Standing on the bones of many, many failed massively multiplayer role-playing games, the age of the subscription-based game seems to be well and truly over. In 2012, four major MMOs opened for business in the US and of them, only Guild Wars 2 is holding onto its original business model. Star Wars: The Old Republic, TERA Online: The Exiled Realm of Arborea, and The Secret World, meanwhile, all had to transition from subscriptions to free-to-play. The writing for subscriptions is on the wall, but some publishers are pushing forward. Square-Enix is keeping subscriptions for its MMOs, including the upcoming Final Fantasy XIV: A Realm Reborn.

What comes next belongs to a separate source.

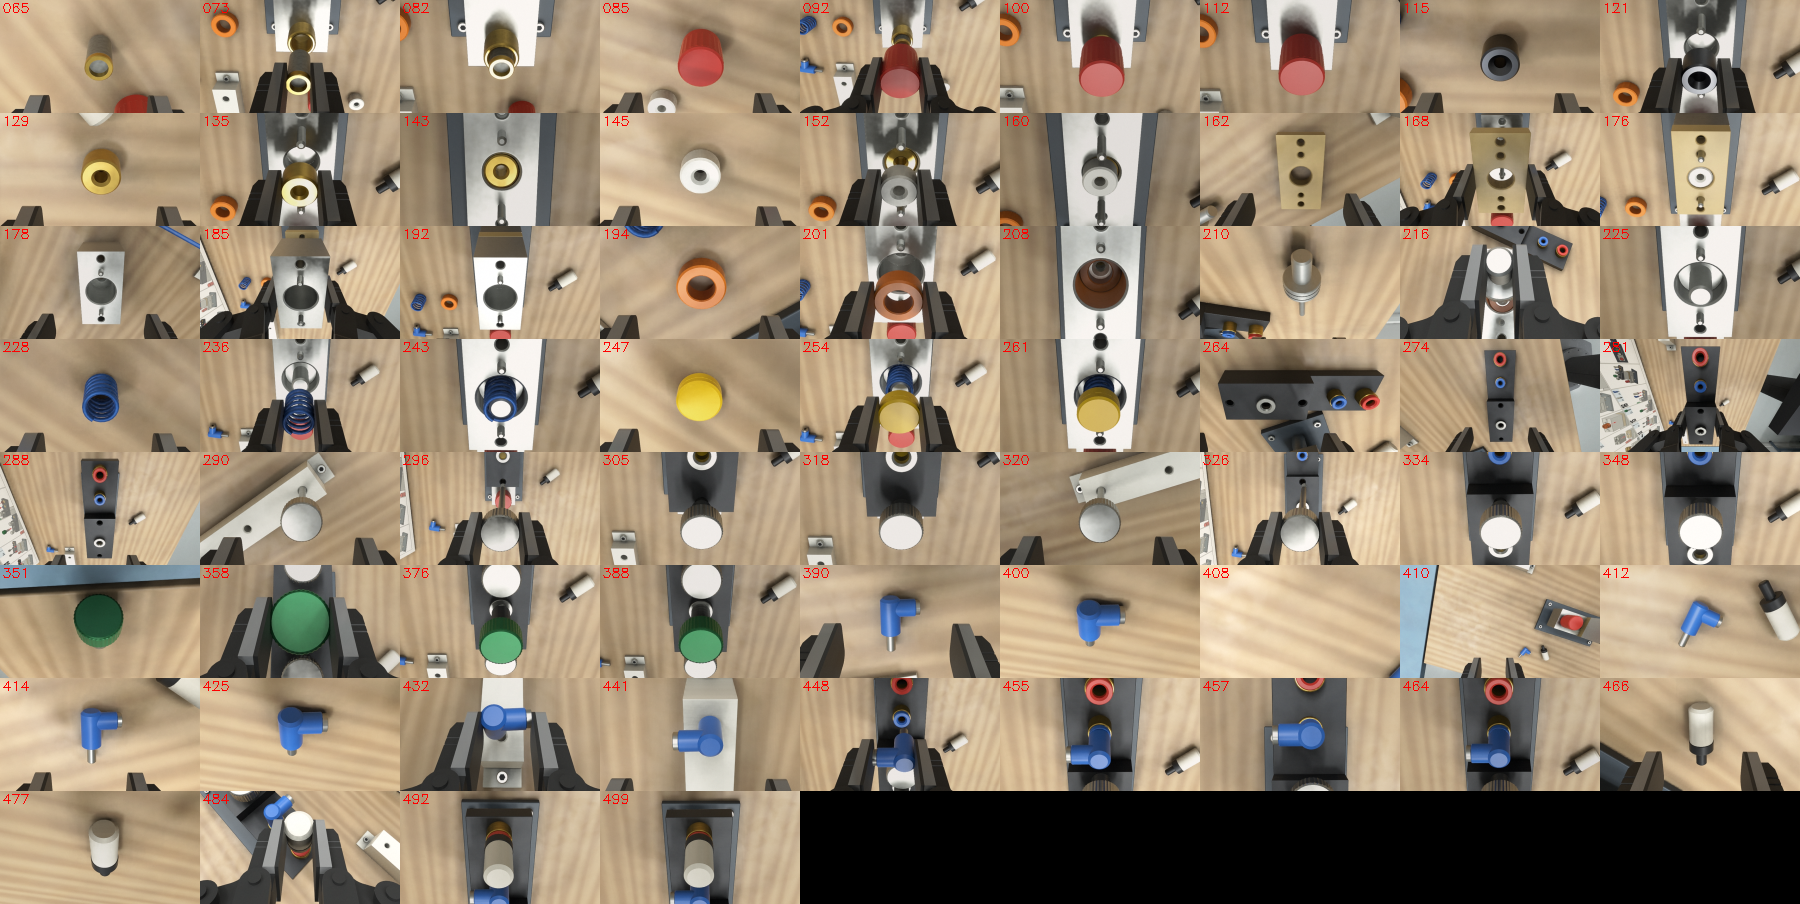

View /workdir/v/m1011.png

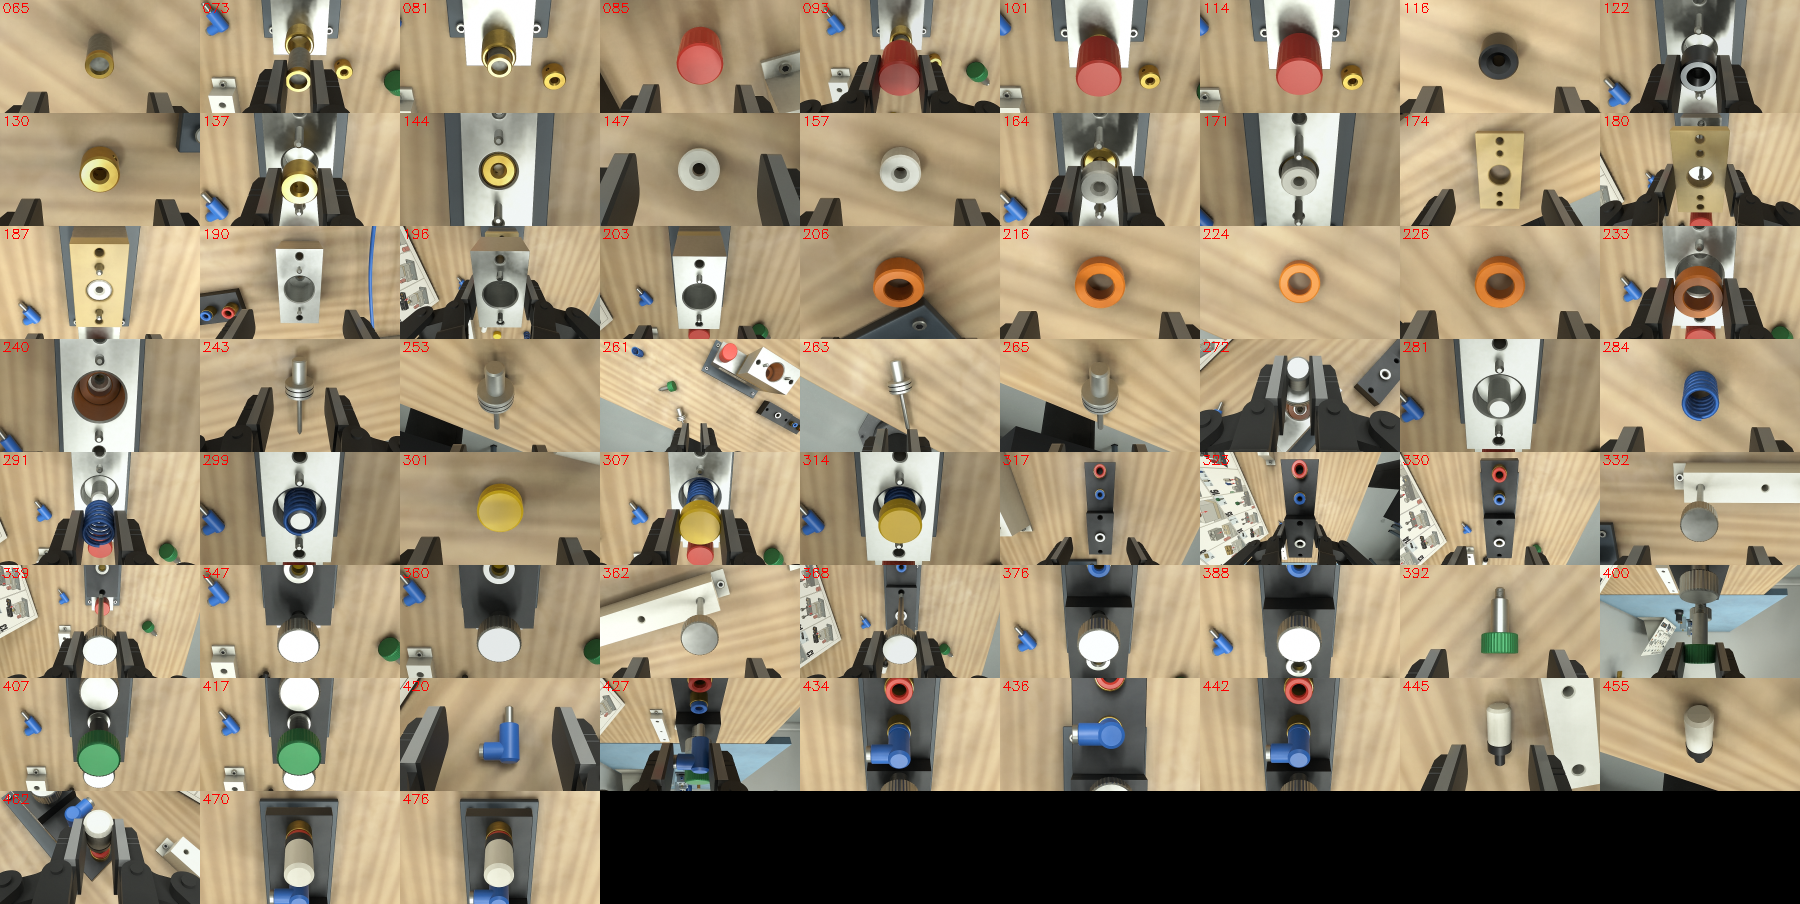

“With the free-to-play model, you’ll get huge income one month, but the next month it depletes,” Naoki Yoshida, A Realm Reborn’s director, told The Penny Arcade Report on Friday, “Most MMOs have investors in the background, and the company uses the profit and splits the profit with the investors. But, if the game’s not successful, and it doesn’t reach the target, then they have to switch to free-to-play to try and get just a little profit from it. Among the MMOs in the market, only Blizzard and Square-Enix are making money without investors in the background.”
Yoshida goes on to say that he doesn’t think it was subscriptions that hurt The Old Republic and The Secret World but the quality of the games themselves. Final Fantasy XI is an argument in Square-Enix’s favor. In the decade since the game came out, Square-Enix has earned on average around $48 million per year from the game, a tidy profit for a game whose expansions have been less frequent and less costly than those for Blizzard’s World of Warcraft.
Even as Final Fantasy XI continues to serve a devoted audience though, the future of Square’s subscription model is not guaranteed. First, the failure of Final Fantasy XIV’s initial release in 2010 may have shattered any mass appeal for the game. The MMO flopped so spectacularly that it was cited as the main reason for Square’s $150 million loss for fiscal 2011.
Meanwhile, Square’s other recently released MMO is struggling to find players. The subscription-based Dragon Quest X for Nintendo Wii has sold around just 634,000 copies since its August release. The game costs around $13 per month to play. Compared to past Dragon Quest releases, this is a poor showing. Dragon Quest IX for Nintendo DS, another online role-playing game, sold 4.3 million copies in its first six months on shelves.